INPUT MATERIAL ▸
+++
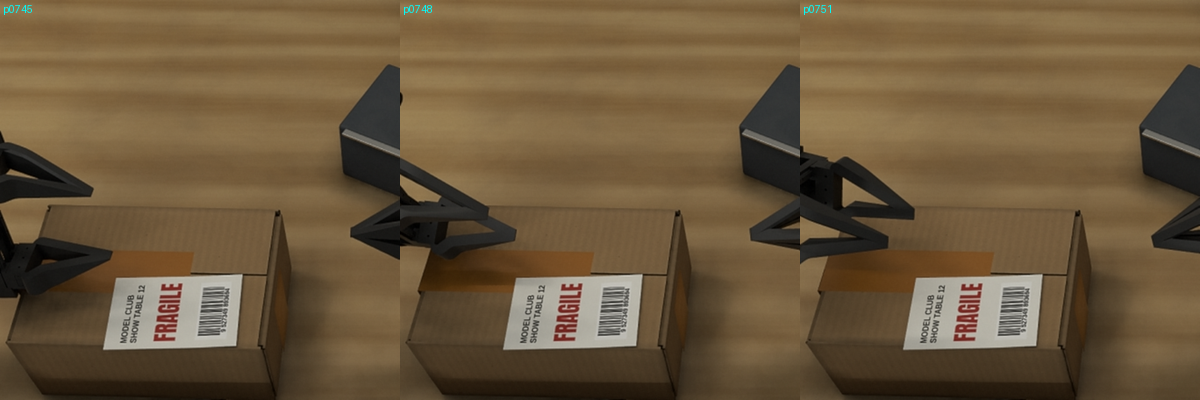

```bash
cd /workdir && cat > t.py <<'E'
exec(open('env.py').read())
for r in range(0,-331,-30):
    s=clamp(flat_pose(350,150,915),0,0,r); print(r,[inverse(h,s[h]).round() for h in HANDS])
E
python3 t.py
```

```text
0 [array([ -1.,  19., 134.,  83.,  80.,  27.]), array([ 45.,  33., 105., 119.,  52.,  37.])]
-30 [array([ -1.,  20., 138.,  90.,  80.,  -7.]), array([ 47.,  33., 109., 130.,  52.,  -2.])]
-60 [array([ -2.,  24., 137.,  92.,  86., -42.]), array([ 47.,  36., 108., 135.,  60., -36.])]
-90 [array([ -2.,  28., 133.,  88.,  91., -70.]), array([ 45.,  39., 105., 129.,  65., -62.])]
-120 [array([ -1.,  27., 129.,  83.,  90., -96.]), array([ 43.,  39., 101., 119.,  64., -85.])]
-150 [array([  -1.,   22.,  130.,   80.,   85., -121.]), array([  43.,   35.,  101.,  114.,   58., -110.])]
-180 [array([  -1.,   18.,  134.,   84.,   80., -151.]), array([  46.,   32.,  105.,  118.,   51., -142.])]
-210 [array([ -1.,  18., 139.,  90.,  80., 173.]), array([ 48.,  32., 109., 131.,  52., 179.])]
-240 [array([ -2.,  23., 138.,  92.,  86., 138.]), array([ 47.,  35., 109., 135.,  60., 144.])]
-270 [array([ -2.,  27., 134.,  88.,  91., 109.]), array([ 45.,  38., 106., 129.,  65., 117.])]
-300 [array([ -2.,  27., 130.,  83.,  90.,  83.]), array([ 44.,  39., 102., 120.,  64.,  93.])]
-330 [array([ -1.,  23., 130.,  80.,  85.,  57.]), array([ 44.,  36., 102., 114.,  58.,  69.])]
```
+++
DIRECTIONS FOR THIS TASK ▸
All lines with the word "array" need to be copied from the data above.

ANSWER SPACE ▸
0 [array([ -1.,  19., 134.,  83.,  80.,  27.]), array([ 45.,  33., 105., 119.,  52.,  37.])]
-30 [array([ -1.,  20., 138.,  90.,  80.,  -7.]), array([ 47.,  33., 109., 130.,  52.,  -2.])]
-60 [array([ -2.,  24., 137.,  92.,  86., -42.]), array([ 47.,  36., 108., 135.,  60., -36.])]
-90 [array([ -2.,  28., 133.,  88.,  91., -70.]), array([ 45.,  39., 105., 129.,  65., -62.])]
-120 [array([ -1.,  27., 129.,  83.,  90., -96.]), array([ 43.,  39., 101., 119.,  64., -85.])]
-150 [array([  -1.,   22.,  130.,   80.,   85., -121.]), array([  43.,   35.,  101.,  114.,   58., -110.])]
-180 [array([  -1.,   18.,  134.,   84.,   80., -151.]), array([  46.,   32.,  105.,  118.,   51., -142.])]
-210 [array([ -1.,  18., 139.,  90.,  80., 173.]), array([ 48.,  32., 109., 131.,  52., 179.])]
-240 [array([ -2.,  23., 138.,  92.,  86., 138.]), array([ 47.,  35., 109., 135.,  60., 144.])]
-270 [array([ -2.,  27., 134.,  88.,  91., 109.]), array([ 45.,  38., 106., 129.,  65., 117.])]
-300 [array([ -2.,  27., 130.,  83.,  90.,  83.]), array([ 44.,  39., 102., 120.,  64.,  93.])]
-330 [array([ -1.,  23., 130.,  80.,  85.,  57.]), array([ 44.,  36., 102., 114.,  58.,  69.])]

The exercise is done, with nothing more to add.